Led by Shahed Ahmed OBE, Elmhurst Primary School is a successful community school, graded ‘Outstanding’ by Ofsted since 2006, and designated as one of the 35 National Maths Hubs due to its high levels of attainment in Mathematics. Elmhurst is also a teaching school and leads the Elmhurst Teaching School Alliance, a collaborative network of over 20 local primary, secondary and FE colleges.
As part of the Primary Leadership Programme, we are exploring what high-quality subject expertise looks like in the context of Geography. Geographical learning can very easily become cloudy within primary curricula, as a consequence of the primacy of Maths and English, as well as teachers' undeveloped understanding of what geography actually is.
For our research project, we will examine the effects of boosting teachers' engagement with academic geography, through the provision of a wide range of additional training opportunities. We will then look at what impact a teacher's improved subject knowledge has upon pupil learning across the school.
The school has a rich, humanistic and challenging humanities curriculum, exploring migration, refugeedom, religious diversity and climate change, and Elmhurst's teaching and learning is enriched further through working with The Prince's Teaching Institute.

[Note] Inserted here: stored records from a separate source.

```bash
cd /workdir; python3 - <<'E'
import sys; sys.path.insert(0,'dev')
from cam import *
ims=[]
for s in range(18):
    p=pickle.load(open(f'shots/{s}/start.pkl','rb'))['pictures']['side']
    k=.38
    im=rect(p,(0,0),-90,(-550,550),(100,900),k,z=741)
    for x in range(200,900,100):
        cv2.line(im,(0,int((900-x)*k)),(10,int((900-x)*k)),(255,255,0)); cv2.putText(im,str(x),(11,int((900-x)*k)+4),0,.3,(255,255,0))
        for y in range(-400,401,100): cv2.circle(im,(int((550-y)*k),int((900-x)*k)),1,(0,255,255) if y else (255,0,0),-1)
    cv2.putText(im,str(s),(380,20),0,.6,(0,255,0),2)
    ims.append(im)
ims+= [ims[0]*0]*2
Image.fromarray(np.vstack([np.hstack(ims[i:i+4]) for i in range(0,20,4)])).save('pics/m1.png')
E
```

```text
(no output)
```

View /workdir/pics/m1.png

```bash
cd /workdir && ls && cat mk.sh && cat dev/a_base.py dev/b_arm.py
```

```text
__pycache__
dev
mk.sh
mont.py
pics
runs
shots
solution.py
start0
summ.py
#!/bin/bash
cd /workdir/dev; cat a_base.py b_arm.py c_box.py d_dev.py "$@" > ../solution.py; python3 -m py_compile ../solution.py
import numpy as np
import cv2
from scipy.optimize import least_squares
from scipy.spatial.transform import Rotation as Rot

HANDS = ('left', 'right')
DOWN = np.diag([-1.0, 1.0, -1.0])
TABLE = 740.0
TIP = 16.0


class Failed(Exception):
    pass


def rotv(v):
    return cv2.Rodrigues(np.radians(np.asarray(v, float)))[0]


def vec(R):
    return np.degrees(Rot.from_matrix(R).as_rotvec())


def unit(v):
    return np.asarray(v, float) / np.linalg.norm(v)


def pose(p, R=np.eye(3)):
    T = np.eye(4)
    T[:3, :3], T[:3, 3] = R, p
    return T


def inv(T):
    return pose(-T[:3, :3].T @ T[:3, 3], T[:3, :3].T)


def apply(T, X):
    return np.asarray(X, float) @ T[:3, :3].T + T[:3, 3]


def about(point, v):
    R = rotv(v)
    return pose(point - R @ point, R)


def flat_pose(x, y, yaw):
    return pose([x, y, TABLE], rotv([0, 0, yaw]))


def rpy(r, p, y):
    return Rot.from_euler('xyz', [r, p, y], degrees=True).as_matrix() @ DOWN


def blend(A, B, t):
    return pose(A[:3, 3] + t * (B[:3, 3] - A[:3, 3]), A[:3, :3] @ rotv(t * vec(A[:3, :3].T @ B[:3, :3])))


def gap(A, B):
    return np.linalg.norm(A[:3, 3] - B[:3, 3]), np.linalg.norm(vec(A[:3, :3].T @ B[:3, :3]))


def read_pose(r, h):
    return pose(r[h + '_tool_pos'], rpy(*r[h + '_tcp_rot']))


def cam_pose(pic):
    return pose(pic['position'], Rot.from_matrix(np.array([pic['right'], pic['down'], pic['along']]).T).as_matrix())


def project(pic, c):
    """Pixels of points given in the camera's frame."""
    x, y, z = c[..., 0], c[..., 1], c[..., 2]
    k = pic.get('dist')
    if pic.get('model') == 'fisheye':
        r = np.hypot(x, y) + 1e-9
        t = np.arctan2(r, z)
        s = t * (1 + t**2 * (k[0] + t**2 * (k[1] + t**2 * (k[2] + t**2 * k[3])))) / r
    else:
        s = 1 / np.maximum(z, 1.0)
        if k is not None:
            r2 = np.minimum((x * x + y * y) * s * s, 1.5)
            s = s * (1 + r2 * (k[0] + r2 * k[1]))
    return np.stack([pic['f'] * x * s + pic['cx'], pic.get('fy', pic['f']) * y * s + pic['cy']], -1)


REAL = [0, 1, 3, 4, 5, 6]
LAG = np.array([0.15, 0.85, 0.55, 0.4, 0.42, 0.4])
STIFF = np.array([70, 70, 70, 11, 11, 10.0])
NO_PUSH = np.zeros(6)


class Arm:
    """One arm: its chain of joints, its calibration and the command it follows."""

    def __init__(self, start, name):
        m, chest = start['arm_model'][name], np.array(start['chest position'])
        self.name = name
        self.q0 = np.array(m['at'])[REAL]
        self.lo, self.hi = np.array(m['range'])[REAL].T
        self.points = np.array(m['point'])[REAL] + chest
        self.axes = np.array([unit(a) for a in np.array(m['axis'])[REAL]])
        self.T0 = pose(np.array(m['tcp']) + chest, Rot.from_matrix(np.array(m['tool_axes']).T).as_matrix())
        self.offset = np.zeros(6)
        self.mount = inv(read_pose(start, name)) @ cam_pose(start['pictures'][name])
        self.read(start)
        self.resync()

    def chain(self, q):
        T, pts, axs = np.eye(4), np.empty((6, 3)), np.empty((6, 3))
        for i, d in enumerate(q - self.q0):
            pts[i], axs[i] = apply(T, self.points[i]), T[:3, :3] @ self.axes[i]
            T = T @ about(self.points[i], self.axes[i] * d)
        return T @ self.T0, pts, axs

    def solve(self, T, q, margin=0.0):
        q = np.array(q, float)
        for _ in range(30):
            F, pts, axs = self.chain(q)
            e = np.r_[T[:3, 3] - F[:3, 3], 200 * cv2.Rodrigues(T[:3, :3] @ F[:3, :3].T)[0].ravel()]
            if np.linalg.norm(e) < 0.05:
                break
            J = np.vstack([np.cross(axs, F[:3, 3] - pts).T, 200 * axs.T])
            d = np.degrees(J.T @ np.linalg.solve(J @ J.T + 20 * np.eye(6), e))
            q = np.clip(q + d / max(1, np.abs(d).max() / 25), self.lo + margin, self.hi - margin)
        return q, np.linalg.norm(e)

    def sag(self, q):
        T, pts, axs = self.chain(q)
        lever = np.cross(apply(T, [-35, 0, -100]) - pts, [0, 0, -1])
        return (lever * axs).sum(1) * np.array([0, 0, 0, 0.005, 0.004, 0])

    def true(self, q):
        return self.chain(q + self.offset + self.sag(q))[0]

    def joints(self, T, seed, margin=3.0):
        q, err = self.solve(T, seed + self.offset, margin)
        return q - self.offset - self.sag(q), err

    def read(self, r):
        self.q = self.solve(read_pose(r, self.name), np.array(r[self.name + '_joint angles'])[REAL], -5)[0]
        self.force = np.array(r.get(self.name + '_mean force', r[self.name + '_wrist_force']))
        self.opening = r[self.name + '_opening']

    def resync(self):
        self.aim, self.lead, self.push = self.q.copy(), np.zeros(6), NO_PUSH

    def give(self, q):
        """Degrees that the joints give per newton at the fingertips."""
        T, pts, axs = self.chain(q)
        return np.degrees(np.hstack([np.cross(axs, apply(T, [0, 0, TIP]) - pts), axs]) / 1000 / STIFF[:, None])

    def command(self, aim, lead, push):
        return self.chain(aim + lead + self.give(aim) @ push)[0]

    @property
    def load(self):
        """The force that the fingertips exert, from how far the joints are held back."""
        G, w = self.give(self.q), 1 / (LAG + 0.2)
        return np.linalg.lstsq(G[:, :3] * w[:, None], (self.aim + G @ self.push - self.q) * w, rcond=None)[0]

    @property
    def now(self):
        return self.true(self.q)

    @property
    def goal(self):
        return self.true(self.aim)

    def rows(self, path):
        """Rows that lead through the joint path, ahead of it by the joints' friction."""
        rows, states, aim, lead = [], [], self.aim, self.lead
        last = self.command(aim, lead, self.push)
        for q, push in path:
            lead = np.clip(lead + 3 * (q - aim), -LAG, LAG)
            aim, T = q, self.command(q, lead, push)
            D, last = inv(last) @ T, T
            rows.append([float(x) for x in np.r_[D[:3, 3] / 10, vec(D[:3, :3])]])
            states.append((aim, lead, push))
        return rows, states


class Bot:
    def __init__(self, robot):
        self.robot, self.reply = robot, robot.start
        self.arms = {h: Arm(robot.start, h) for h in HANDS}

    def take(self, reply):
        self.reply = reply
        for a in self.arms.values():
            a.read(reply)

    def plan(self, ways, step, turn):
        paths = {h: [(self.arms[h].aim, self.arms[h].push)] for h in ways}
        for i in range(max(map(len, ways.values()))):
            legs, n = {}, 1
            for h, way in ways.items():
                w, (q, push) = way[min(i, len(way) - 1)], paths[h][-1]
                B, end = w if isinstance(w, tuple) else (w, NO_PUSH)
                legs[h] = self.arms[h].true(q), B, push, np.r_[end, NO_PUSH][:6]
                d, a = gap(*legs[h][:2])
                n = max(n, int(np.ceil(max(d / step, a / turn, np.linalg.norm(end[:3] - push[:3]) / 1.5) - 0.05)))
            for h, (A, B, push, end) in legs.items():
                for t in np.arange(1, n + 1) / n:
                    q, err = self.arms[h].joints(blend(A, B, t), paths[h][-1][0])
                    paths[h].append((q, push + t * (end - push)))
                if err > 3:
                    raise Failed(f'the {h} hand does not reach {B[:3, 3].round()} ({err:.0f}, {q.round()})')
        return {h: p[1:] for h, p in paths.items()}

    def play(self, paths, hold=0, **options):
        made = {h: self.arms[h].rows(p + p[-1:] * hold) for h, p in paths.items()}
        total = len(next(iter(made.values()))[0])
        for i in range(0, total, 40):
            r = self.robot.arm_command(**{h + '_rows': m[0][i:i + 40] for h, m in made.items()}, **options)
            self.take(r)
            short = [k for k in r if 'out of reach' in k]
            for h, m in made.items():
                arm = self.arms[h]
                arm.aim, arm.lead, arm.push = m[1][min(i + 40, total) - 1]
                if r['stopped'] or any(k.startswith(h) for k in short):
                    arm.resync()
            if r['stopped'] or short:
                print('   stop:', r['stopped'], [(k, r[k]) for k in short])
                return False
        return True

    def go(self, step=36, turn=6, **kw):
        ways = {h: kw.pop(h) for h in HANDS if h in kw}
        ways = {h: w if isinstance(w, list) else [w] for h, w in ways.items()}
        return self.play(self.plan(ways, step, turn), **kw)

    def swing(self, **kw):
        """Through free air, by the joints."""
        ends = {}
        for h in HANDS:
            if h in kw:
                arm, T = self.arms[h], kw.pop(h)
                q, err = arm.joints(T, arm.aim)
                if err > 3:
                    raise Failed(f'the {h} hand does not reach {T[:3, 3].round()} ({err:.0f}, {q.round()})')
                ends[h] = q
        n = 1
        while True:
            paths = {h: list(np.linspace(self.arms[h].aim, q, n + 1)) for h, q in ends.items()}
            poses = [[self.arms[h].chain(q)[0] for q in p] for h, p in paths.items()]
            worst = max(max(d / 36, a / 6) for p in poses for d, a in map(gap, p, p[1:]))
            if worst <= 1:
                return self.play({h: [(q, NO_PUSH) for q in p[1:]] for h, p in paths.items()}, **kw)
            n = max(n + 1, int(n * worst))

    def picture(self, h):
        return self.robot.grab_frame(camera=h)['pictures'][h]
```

As Elmhurst has developed its teaching and learning of global citizenship, we have worked with pupils to identify different ways of using our knowledge of what is happening in the world to enact change. From these discussions, pupils and teachers developed the idea of regular fundraising and donation drives for the refugees currently in Calais. Pupils have been learning about the countries of origins of refugees in the camp, and have been mobilising their families to donate. Teachers from the school regularly cross over to Calais to donate the pupils' gifts directly to the schools and charitable organisations working in the camp.
The lesson we are teaching to our own pupils is that when knowledge and action come together, then change can come about.